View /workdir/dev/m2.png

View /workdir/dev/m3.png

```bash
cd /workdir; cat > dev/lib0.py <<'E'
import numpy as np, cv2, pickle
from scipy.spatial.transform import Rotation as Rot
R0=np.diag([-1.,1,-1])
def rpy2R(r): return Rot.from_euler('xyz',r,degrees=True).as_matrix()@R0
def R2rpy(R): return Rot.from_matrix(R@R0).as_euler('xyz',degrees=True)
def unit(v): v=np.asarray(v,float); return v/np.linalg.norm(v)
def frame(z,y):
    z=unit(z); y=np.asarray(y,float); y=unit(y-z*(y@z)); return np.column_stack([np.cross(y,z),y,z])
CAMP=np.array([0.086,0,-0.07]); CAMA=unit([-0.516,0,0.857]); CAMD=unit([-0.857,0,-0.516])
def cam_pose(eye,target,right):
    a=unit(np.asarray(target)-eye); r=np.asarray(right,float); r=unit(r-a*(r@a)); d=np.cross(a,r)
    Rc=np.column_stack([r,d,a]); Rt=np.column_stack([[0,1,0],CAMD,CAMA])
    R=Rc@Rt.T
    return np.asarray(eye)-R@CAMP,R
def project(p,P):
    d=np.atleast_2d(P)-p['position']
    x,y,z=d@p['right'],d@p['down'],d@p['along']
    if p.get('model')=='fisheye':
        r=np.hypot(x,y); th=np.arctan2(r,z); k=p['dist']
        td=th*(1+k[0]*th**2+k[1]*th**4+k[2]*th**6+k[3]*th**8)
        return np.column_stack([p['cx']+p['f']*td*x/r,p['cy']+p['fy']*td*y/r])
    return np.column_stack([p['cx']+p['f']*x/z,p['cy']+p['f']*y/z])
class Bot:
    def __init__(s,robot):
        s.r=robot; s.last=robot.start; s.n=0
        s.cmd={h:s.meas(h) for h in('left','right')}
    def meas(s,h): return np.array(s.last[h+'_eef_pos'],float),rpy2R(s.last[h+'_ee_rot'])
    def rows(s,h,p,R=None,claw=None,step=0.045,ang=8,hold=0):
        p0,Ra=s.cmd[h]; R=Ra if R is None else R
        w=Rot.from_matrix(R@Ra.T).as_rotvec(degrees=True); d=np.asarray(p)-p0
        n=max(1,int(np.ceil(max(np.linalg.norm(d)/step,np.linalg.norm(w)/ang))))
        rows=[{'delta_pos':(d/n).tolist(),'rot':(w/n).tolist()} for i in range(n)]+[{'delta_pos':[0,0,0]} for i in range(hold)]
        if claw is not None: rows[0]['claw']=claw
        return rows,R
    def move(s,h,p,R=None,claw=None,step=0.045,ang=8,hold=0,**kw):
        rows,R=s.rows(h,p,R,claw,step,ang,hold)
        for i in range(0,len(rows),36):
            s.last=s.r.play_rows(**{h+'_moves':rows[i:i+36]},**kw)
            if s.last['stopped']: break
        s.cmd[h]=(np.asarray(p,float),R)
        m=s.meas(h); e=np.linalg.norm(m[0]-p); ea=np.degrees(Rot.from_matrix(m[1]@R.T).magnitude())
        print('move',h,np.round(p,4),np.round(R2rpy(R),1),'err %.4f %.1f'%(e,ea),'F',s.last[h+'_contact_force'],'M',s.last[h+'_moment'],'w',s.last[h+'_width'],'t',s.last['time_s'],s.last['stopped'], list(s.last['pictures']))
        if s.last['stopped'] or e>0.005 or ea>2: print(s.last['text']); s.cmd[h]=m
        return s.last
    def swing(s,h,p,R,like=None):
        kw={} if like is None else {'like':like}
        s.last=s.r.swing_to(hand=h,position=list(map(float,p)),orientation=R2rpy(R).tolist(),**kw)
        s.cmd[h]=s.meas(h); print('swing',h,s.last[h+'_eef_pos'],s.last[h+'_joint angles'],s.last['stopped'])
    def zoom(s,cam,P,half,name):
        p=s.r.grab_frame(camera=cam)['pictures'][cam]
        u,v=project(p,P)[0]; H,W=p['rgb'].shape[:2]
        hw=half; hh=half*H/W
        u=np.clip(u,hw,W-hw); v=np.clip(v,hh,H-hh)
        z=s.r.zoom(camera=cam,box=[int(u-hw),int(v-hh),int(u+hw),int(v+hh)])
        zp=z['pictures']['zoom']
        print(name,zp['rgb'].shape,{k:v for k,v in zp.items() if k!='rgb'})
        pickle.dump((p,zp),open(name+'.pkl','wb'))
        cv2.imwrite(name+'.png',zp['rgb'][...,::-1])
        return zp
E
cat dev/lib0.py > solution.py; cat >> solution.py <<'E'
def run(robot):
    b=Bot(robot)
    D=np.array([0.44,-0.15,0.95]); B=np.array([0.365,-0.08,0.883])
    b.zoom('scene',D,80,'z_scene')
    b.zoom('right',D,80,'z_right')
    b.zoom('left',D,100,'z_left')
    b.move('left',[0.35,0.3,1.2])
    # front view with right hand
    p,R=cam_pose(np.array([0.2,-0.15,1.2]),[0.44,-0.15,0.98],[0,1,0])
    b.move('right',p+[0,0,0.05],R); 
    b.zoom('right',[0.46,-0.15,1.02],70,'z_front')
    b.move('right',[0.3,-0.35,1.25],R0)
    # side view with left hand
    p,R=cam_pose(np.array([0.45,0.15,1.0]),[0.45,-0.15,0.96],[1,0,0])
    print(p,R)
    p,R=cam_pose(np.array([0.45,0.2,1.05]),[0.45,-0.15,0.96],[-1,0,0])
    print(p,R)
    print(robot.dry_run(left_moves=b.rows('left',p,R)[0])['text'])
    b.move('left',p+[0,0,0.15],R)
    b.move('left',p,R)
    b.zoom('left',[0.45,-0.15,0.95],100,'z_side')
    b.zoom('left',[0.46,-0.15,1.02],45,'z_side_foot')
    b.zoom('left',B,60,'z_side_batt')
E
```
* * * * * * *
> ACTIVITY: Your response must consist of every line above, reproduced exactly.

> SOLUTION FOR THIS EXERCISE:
View /workdir/dev/m2.png

View /workdir/dev/m3.png

```bash
cd /workdir; cat > dev/lib0.py <<'E'
import numpy as np, cv2, pickle
from scipy.spatial.transform import Rotation as Rot
R0=np.diag([-1.,1,-1])
def rpy2R(r): return Rot.from_euler('xyz',r,degrees=True).as_matrix()@R0
def R2rpy(R): return Rot.from_matrix(R@R0).as_euler('xyz',degrees=True)
def unit(v): v=np.asarray(v,float); return v/np.linalg.norm(v)
def frame(z,y):
    z=unit(z); y=np.asarray(y,float); y=unit(y-z*(y@z)); return np.column_stack([np.cross(y,z),y,z])
CAMP=np.array([0.086,0,-0.07]); CAMA=unit([-0.516,0,0.857]); CAMD=unit([-0.857,0,-0.516])
def cam_pose(eye,target,right):
    a=unit(np.asarray(target)-eye); r=np.asarray(right,float); r=unit(r-a*(r@a)); d=np.cross(a,r)
    Rc=np.column_stack([r,d,a]); Rt=np.column_stack([[0,1,0],CAMD,CAMA])
    R=Rc@Rt.T
    return np.asarray(eye)-R@CAMP,R
def project(p,P):
    d=np.atleast_2d(P)-p['position']
    x,y,z=d@p['right'],d@p['down'],d@p['along']
    if p.get('model')=='fisheye':
        r=np.hypot(x,y); th=np.arctan2(r,z); k=p['dist']
        td=th*(1+k[0]*th**2+k[1]*th**4+k[2]*th**6+k[3]*th**8)
        return np.column_stack([p['cx']+p['f']*td*x/r,p['cy']+p['fy']*td*y/r])
    return np.column_stack([p['cx']+p['f']*x/z,p['cy']+p['f']*y/z])
class Bot:
    def __init__(s,robot):
        s.r=robot; s.last=robot.start; s.n=0
        s.cmd={h:s.meas(h) for h in('left','right')}
    def meas(s,h): return np.array(s.last[h+'_eef_pos'],float),rpy2R(s.last[h+'_ee_rot'])
    def rows(s,h,p,R=None,claw=None,step=0.045,ang=8,hold=0):
        p0,Ra=s.cmd[h]; R=Ra if R is None else R
        w=Rot.from_matrix(R@Ra.T).as_rotvec(degrees=True); d=np.asarray(p)-p0
        n=max(1,int(np.ceil(max(np.linalg.norm(d)/step,np.linalg.norm(w)/ang))))
        rows=[{'delta_pos':(d/n).tolist(),'rot':(w/n).tolist()} for i in range(n)]+[{'delta_pos':[0,0,0]} for i in range(hold)]
        if claw is not None: rows[0]['claw']=claw
        return rows,R
    def move(s,h,p,R=None,claw=None,step=0.045,ang=8,hold=0,**kw):
        rows,R=s.rows(h,p,R,claw,step,ang,hold)
        for i in range(0,len(rows),36):
            s.last=s.r.play_rows(**{h+'_moves':rows[i:i+36]},**kw)
            if s.last['stopped']: break
        s.cmd[h]=(np.asarray(p,float),R)
        m=s.meas(h); e=np.linalg.norm(m[0]-p); ea=np.degrees(Rot.from_matrix(m[1]@R.T).magnitude())
        print('move',h,np.round(p,4),np.round(R2rpy(R),1),'err %.4f %.1f'%(e,ea),'F',s.last[h+'_contact_force'],'M',s.last[h+'_moment'],'w',s.last[h+'_width'],'t',s.last['time_s'],s.last['stopped'], list(s.last['pictures']))
        if s.last['stopped'] or e>0.005 or ea>2: print(s.last['text']); s.cmd[h]=m
        return s.last
    def swing(s,h,p,R,like=None):
        kw={} if like is None else {'like':like}
        s.last=s.r.swing_to(hand=h,position=list(map(float,p)),orientation=R2rpy(R).tolist(),**kw)
        s.cmd[h]=s.meas(h); print('swing',h,s.last[h+'_eef_pos'],s.last[h+'_joint angles'],s.last['stopped'])
    def zoom(s,cam,P,half,name):
        p=s.r.grab_frame(camera=cam)['pictures'][cam]
        u,v=project(p,P)[0]; H,W=p['rgb'].shape[:2]
        hw=half; hh=half*H/W
        u=np.clip(u,hw,W-hw); v=np.clip(v,hh,H-hh)
        z=s.r.zoom(camera=cam,box=[int(u-hw),int(v-hh),int(u+hw),int(v+hh)])
        zp=z['pictures']['zoom']
        print(name,zp['rgb'].shape,{k:v for k,v in zp.items() if k!='rgb'})
        pickle.dump((p,zp),open(name+'.pkl','wb'))
        cv2.imwrite(name+'.png',zp['rgb'][...,::-1])
        return zp
E
cat dev/lib0.py > solution.py; cat >> solution.py <<'E'
def run(robot):
    b=Bot(robot)
    D=np.array([0.44,-0.15,0.95]); B=np.array([0.365,-0.08,0.883])
    b.zoom('scene',D,80,'z_scene')
    b.zoom('right',D,80,'z_right')
    b.zoom('left',D,100,'z_left')
    b.move('left',[0.35,0.3,1.2])
    # front view with right hand
    p,R=cam_pose(np.array([0.2,-0.15,1.2]),[0.44,-0.15,0.98],[0,1,0])
    b.move('right',p+[0,0,0.05],R); 
    b.zoom('right',[0.46,-0.15,1.02],70,'z_front')
    b.move('right',[0.3,-0.35,1.25],R0)
    # side view with left hand
    p,R=cam_pose(np.array([0.45,0.15,1.0]),[0.45,-0.15,0.96],[1,0,0])
    print(p,R)
    p,R=cam_pose(np.array([0.45,0.2,1.05]),[0.45,-0.15,0.96],[-1,0,0])
    print(p,R)
    print(robot.dry_run(left_moves=b.rows('left',p,R)[0])['text'])
    b.move('left',p+[0,0,0.15],R)
    b.move('left',p,R)
    b.zoom('left',[0.45,-0.15,0.95],100,'z_side')
    b.zoom('left',[0.46,-0.15,1.02],45,'z_side_foot')
    b.zoom('left',B,60,'z_side_batt')
E
```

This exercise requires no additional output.